In July 2008, Dean played for the Phoenix Suns in the Las Vegas NBA Summer League. That same year, he signed with the Spanish Liga ACB club Murcia.

In 2009, he joined the Euroleague club Unicaja Málaga of Spain by signing a one-year contract. He moved for a short time to Saski Baskonia before finishing the 2009–10 season with Greek Kavala B.C. He then signed with Italian club Air Avellino for the 2010–11 season.

In August 2014, he signed with Spanish club San Sebastián Gipuzkoa. On April 9, 2015, he left San Sebastián, On and on April 27, he signed with Mahram Tehran of the Iranian Super League.

On July 11, 2015, Dean signed with Socar Petkim of the Turkish Basketball Second League. On April 19, 2016, he signed with his former team San Sebastián Gipuzkoa for the rest of the season.

On October 10, 2016, after legally changing his name to Taqwa Pinero, he signed with Hoops Club of the Lebanese Basketball League.

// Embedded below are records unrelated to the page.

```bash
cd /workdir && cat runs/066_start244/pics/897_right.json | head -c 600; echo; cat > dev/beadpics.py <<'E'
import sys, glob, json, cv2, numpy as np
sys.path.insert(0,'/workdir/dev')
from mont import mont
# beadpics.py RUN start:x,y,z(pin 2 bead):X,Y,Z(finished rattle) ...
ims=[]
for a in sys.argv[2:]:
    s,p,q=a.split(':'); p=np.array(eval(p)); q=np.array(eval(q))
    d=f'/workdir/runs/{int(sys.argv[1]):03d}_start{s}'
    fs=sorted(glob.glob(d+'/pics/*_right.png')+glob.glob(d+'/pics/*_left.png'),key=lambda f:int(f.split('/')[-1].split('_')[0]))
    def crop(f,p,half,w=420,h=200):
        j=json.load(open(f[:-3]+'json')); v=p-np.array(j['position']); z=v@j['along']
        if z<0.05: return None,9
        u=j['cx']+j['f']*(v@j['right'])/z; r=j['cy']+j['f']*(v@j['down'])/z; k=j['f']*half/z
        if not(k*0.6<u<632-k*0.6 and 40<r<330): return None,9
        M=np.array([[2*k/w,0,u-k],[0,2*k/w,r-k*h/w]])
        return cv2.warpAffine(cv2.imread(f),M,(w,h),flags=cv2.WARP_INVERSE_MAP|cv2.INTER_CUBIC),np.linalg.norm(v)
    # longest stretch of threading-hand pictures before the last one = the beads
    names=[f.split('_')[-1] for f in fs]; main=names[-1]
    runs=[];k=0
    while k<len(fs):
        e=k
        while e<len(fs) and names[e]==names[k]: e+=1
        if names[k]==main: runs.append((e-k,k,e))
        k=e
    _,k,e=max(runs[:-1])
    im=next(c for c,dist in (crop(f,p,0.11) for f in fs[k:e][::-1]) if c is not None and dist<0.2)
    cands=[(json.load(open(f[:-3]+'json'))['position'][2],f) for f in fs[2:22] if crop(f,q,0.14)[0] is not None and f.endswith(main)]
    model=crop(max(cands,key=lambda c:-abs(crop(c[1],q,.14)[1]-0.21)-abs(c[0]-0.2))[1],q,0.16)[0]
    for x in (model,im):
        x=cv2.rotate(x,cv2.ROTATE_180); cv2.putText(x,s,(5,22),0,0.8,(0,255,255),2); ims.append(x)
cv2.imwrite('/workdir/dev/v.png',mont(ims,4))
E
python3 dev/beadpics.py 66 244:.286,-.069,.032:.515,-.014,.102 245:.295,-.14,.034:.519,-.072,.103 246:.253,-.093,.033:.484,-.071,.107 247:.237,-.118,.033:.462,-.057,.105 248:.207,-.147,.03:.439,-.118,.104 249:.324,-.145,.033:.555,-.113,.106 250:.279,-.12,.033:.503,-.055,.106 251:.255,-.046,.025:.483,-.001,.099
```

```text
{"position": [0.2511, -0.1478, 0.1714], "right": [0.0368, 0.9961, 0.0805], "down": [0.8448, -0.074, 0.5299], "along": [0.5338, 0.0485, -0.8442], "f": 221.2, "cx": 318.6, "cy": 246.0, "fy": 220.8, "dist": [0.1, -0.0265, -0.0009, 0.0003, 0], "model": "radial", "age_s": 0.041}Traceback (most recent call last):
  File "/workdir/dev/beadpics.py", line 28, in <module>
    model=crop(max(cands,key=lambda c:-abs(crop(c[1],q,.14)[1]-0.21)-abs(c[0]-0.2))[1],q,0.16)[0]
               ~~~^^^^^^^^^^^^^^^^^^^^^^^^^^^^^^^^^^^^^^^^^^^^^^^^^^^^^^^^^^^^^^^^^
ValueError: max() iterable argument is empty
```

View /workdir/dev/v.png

Two months later, Pinero signed with Spanish team Iberostar Tenerife. In February 2017, Pinero left the team. Later that month, he signed with French club Élan Béarnais Pau-Lacq-Orthez for the rest of the 2016–17 Pro A season. On June 2, 2017, he signed a two-year contract extension with Pau-Orthez. He officially retired as a player in 2023.

==Personal life==
In October 2016, he changed his name from Taquan Dean to Taqwa Pinero, after a DNA test uncovered that the man he knew as his father was not his biological father. He also converted to Islam, taking an Arabic given name.